Ibn al-Haythm menemukan kamera pertama dan mampu membuat penjelasan tentang bagaimana mata memandang. Dokter dan filsuf Avicenna menulis Canon of Medicine, yang membantu dokter mendiagnosis penyakit berbahaya seperti kanker. Dan Al-Khwarizmi, ahli matematika Persia, menemukan aljabar, sebuah kata yang memiliki akar bahasa Arab.

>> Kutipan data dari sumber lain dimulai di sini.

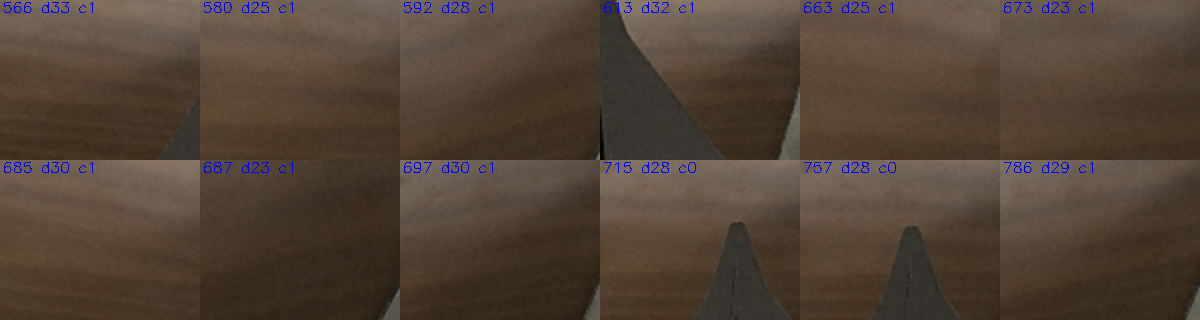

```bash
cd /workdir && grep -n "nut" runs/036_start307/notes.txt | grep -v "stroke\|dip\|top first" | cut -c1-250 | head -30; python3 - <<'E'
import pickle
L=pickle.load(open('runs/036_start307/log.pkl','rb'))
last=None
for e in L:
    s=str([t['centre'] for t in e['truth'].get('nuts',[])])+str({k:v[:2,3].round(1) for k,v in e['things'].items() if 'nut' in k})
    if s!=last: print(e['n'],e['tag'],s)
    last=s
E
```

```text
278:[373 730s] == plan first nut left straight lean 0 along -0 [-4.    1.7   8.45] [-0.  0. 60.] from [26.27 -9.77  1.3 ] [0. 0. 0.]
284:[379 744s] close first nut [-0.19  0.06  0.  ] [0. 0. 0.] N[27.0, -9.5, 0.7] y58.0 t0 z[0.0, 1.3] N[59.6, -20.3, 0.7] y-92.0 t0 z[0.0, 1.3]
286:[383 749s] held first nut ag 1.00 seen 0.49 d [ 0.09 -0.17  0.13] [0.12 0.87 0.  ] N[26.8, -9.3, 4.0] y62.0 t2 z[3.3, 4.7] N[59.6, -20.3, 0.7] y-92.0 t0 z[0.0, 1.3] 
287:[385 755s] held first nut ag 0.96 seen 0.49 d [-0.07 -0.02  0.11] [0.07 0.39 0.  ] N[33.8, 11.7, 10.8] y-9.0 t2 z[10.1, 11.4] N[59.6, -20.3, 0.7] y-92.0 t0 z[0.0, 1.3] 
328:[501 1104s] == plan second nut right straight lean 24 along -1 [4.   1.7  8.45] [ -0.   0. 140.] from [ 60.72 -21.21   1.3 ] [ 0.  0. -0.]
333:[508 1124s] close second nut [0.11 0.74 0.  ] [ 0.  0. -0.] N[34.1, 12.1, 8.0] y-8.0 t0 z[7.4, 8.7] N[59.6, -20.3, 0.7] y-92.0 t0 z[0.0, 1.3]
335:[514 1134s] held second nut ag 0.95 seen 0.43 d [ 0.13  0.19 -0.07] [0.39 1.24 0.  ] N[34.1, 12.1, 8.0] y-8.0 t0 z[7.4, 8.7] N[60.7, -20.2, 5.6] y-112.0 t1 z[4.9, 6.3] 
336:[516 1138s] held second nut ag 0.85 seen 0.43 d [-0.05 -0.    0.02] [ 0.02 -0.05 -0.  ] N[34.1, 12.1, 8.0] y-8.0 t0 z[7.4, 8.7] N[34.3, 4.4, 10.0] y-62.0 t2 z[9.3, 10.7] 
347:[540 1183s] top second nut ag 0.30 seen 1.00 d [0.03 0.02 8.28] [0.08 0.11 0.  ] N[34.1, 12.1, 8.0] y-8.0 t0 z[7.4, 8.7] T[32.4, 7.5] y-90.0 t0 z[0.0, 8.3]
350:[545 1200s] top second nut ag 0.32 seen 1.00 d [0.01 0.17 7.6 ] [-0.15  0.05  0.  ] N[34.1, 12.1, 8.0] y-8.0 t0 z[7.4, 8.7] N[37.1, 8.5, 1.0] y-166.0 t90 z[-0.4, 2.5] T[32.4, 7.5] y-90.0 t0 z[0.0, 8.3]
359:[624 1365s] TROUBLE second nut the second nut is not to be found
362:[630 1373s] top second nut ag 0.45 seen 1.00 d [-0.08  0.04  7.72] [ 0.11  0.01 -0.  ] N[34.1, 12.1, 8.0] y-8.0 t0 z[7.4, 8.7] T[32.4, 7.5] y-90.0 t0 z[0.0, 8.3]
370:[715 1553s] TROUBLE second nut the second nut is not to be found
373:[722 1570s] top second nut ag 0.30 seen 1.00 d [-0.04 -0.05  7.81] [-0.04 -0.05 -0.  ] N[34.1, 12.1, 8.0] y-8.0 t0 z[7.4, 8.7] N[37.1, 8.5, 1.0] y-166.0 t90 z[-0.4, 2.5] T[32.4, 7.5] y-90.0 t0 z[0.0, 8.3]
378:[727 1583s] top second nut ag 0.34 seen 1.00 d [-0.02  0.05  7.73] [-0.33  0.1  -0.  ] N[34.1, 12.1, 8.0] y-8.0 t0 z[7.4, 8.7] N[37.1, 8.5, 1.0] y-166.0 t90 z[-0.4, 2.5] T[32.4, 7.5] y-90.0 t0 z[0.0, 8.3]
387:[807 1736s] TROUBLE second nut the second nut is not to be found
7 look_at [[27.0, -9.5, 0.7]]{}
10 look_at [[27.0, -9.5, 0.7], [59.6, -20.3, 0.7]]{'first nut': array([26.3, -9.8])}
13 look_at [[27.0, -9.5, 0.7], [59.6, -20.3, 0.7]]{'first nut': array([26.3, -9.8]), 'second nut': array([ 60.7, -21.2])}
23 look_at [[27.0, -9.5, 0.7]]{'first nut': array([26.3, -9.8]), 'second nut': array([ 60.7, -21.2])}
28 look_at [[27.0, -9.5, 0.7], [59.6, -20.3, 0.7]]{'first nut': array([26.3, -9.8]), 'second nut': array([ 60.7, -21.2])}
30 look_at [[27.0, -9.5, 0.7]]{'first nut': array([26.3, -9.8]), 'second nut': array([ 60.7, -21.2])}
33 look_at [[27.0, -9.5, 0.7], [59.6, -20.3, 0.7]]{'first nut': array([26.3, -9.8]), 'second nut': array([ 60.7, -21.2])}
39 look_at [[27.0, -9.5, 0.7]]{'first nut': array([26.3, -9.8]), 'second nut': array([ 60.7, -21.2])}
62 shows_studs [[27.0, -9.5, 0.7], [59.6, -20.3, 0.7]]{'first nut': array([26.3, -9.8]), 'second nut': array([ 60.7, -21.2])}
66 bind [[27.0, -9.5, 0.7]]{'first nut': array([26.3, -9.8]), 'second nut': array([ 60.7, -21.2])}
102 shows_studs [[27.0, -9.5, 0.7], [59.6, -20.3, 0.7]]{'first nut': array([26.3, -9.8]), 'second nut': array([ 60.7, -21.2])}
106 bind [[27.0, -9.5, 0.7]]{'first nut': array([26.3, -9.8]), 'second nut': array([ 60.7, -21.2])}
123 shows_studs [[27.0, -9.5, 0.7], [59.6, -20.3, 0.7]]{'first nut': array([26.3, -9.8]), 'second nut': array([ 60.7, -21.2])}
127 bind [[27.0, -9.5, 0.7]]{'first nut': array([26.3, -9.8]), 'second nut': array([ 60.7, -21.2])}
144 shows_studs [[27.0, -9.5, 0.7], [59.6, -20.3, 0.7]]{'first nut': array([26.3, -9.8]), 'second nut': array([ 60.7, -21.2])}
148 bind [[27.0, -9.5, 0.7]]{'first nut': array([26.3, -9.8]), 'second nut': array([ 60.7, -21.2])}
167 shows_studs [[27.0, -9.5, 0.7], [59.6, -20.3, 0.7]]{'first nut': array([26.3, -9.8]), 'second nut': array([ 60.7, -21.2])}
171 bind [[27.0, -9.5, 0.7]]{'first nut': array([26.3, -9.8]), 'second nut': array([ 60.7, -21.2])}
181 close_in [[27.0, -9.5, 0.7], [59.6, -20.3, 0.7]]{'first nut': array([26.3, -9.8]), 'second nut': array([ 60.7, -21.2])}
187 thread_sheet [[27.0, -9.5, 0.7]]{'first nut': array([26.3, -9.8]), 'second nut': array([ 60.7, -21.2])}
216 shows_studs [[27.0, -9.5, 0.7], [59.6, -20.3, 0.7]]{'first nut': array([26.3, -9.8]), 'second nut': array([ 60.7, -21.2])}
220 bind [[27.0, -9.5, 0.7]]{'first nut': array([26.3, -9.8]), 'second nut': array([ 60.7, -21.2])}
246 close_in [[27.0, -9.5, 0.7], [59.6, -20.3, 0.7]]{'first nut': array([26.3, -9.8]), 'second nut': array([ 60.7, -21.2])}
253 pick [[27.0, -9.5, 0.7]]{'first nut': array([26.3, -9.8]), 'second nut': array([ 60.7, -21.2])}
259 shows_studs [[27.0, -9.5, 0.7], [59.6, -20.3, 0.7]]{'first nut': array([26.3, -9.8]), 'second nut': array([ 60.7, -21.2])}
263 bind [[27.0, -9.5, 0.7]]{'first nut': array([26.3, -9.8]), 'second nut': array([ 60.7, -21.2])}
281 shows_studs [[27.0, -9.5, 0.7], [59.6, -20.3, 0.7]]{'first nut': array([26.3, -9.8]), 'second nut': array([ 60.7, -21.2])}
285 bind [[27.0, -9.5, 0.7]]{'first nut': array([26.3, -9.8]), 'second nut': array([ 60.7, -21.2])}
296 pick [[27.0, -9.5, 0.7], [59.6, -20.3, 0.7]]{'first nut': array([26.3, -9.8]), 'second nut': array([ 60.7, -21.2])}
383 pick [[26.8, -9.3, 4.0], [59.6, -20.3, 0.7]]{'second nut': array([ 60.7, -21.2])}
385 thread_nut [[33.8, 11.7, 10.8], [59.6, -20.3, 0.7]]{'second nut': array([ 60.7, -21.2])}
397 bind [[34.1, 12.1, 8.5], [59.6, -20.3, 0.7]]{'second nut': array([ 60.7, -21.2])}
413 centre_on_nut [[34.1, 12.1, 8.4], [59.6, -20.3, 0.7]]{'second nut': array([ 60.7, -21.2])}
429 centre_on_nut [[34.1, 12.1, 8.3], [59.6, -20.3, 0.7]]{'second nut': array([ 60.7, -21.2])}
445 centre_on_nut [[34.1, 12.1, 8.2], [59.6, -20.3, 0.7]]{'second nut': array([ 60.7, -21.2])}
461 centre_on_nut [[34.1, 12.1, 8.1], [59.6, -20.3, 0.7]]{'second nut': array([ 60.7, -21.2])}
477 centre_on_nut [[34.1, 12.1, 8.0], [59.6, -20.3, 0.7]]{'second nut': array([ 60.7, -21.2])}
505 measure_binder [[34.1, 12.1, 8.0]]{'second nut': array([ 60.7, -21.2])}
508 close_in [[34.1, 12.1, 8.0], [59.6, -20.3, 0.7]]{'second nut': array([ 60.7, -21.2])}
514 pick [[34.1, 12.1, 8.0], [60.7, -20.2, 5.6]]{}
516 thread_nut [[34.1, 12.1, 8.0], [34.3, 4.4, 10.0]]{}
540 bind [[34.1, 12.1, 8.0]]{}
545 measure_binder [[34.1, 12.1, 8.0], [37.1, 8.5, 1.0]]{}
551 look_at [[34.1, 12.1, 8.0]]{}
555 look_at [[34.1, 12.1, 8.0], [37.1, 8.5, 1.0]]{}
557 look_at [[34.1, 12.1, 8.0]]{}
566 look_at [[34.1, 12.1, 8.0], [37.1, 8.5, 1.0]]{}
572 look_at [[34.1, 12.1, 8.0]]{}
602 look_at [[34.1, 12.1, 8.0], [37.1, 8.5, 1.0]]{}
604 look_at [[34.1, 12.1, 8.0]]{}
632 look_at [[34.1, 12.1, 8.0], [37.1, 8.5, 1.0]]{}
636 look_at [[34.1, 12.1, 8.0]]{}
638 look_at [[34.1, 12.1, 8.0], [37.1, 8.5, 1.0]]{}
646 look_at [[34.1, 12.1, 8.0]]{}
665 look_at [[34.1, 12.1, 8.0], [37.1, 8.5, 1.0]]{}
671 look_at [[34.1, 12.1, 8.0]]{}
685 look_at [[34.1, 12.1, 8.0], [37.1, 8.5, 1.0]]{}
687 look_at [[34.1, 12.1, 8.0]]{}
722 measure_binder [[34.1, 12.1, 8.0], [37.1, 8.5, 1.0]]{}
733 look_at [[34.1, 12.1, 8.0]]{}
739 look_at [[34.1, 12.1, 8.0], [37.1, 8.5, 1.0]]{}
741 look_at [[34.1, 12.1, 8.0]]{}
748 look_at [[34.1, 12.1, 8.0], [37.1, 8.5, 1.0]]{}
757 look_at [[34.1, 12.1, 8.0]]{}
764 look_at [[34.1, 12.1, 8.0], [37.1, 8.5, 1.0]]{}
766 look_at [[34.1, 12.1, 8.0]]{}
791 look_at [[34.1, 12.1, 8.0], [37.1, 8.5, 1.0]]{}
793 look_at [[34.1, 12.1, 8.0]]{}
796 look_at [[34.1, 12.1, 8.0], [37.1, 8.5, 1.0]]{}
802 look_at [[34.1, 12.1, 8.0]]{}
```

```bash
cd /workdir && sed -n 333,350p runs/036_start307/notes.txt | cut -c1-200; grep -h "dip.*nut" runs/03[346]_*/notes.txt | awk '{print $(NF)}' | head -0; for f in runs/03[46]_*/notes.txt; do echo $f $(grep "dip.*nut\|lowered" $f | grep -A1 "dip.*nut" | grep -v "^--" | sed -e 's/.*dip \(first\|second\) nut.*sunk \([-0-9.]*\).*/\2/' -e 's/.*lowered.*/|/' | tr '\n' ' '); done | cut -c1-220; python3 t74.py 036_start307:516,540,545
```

Para ilmuwan yang tinggal di Baghdad selama Kekhalifahan Abbasiyah berkontribusi pada pelestarian pengetahuan Yunani dan lainnya seperti tentang filsafat, astronomi, kedokteran, dan banyak disiplin ilmu lainnya. Selain melestarikan ilmu pengetahuan, para ilmuwan ini menyumbangkan wawasan baru di bidang mereka dan akhirnya meneruskan penemuan mereka ke Eropa.
Referensi:
- “Baghdad and the Silk Route: A study on the commercial function of the city of Baghdad in the middle ages.”Unesco, 1988.
- Bentley, Jerry. H. Traditions and Encounters: A Global Perspective on the Past.New York: McGraw Hill.
- “Battle of Talas,” Wikipedia.
- Hamilton Morgan, Michael. Lost History: The Enduring Legacy of Muslim Scientists, Thinkers, and Artists. Washington, D.C.: National Geographic.
- Hourani, Albert. A History of the Arab Peoples. Cambridge: Harvard University Press, 1991, 76.